Chögyam Trungpa Rinpoche10 September 2012
Vajrayana / Tibetan Buddhism, Chögyam Trungpa Rinpoche, Shambhala, Warriorship, Shambhala Sun, Lion's Roar, Buddhism
Photo by Roberto Trombetta.

“There is a natural healthiness and sense of goodness we can all experience personally,” says Chögyam Trungpa Rinpoche on the Shambhala teachings. “Then we will discover what kind of joy is needed to help the world. We find that the joy of warriorship is always needed.”

We are going to discuss the ground for building an enlightened society. No matter where we are in the world, there is a need for enlightened society, wherever natural disasters hit. In this case, “natural disaster” refers to aggression, passion, and ignorance. These kinds of natural disasters occur in the minds of people. They may be easy or difficult to deal with, but nonetheless they are workable.

If a building collapses, you spend thousands of dollars to fix it. If a hydroelectric dam breaks, it may cost millions of dollars to repair. In some sense, the disasters in the mind are cheaper to fix, but on the other hand the solution could be more demanding, because it requires personal attention and individual awareness. It is up to us to realize how and why and in which way we could bring about an enlightened society. Passion, aggression, and ignorance are regarded as problems or obstacles to this, but they are also part of the working basis.
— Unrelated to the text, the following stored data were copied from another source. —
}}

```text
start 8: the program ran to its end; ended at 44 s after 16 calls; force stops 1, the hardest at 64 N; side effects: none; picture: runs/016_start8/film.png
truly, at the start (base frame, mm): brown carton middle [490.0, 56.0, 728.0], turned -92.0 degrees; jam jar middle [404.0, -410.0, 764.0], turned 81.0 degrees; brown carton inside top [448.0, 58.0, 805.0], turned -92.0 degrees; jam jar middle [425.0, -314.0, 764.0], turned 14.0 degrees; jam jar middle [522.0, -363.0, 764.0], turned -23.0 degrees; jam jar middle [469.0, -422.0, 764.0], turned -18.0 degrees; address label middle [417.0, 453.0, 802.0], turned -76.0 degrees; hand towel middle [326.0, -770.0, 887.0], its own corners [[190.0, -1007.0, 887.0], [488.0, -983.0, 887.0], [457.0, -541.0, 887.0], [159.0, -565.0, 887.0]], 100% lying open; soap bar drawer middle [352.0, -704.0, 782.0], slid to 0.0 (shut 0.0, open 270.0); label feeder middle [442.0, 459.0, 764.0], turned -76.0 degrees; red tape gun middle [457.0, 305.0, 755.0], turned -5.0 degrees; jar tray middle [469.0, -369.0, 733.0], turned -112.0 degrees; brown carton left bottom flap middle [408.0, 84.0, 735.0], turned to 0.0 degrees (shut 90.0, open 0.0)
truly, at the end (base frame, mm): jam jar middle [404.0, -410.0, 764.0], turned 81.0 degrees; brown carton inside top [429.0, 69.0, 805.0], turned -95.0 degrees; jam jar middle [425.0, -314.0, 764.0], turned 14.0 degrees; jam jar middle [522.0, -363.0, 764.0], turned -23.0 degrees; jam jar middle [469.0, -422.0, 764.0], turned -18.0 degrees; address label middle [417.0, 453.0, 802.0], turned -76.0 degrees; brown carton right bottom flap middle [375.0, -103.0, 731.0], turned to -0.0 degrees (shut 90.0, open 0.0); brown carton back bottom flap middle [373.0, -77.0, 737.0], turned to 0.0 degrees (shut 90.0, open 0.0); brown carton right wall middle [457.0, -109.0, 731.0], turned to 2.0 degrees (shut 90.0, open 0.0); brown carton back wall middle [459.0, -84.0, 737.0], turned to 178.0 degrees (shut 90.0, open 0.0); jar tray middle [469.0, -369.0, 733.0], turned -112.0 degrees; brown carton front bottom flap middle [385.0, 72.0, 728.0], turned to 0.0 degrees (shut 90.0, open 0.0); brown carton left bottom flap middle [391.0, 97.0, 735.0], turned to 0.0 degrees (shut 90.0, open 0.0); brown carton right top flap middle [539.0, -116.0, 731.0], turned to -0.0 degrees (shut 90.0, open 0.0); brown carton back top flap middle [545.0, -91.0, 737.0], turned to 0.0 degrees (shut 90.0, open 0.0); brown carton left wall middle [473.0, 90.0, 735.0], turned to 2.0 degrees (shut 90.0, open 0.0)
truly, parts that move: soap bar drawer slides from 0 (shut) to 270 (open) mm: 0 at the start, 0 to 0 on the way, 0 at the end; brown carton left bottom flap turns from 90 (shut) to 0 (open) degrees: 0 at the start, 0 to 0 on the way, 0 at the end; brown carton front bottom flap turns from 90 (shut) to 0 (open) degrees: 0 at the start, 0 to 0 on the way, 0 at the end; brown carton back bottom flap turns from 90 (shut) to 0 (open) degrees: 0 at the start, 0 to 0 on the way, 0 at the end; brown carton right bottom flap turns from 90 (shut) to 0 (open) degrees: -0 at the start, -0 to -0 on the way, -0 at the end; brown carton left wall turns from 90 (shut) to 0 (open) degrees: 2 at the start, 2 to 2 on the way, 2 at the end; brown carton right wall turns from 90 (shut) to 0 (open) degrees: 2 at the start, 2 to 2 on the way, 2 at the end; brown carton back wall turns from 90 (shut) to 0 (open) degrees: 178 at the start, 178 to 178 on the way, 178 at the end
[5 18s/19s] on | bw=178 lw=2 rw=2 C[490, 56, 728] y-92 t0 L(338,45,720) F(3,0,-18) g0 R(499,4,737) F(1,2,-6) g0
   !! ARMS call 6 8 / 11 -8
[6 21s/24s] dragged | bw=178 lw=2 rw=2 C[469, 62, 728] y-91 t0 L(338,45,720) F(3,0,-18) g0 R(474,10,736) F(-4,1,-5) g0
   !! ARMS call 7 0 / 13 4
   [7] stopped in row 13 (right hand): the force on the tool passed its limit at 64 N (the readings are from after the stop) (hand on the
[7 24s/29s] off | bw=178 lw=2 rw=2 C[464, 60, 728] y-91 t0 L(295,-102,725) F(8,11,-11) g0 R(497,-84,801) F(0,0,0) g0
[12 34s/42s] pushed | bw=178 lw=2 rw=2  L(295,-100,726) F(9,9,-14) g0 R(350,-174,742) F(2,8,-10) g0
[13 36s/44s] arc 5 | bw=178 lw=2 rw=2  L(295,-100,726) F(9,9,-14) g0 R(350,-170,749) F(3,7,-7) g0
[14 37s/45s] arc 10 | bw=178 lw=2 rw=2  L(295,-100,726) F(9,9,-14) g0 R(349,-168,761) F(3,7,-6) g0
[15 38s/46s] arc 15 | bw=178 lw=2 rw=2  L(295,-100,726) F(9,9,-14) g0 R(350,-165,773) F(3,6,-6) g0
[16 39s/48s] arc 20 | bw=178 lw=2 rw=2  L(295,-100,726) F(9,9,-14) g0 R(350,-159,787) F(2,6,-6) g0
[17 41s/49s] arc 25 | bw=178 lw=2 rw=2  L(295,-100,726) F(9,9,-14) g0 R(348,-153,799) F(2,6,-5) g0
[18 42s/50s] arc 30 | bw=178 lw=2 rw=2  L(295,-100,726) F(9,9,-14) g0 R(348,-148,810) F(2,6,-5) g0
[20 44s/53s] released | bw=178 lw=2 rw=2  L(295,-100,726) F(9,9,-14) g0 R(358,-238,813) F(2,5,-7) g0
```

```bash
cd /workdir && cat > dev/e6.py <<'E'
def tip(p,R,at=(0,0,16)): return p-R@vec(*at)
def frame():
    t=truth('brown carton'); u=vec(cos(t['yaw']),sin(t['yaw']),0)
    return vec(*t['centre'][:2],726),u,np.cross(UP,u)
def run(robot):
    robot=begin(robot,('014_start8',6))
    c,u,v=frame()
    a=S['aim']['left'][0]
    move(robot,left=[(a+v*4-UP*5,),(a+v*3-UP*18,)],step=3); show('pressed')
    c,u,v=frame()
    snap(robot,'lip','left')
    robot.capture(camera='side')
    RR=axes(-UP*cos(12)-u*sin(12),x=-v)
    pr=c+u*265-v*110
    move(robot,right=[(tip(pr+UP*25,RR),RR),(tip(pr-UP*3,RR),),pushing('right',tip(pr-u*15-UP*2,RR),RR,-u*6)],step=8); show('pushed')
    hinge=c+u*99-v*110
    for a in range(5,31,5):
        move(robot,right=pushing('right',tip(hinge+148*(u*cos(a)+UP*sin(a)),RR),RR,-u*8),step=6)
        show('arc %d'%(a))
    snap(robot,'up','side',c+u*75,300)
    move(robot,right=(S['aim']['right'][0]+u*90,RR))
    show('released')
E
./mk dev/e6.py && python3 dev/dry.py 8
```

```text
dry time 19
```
While building enlightened society requires us to overcome passion, aggression, and ignorance, the means to do this also requires a realization of joy, that you are not in a dungeon or the black hole of Calcutta. You get so resentful when you feel that someone or something in your life has imprisoned you in that way. You can’t even hear or talk properly. When you talk, you stutter with anger. When you hear, you only hear the destructive side of the argument.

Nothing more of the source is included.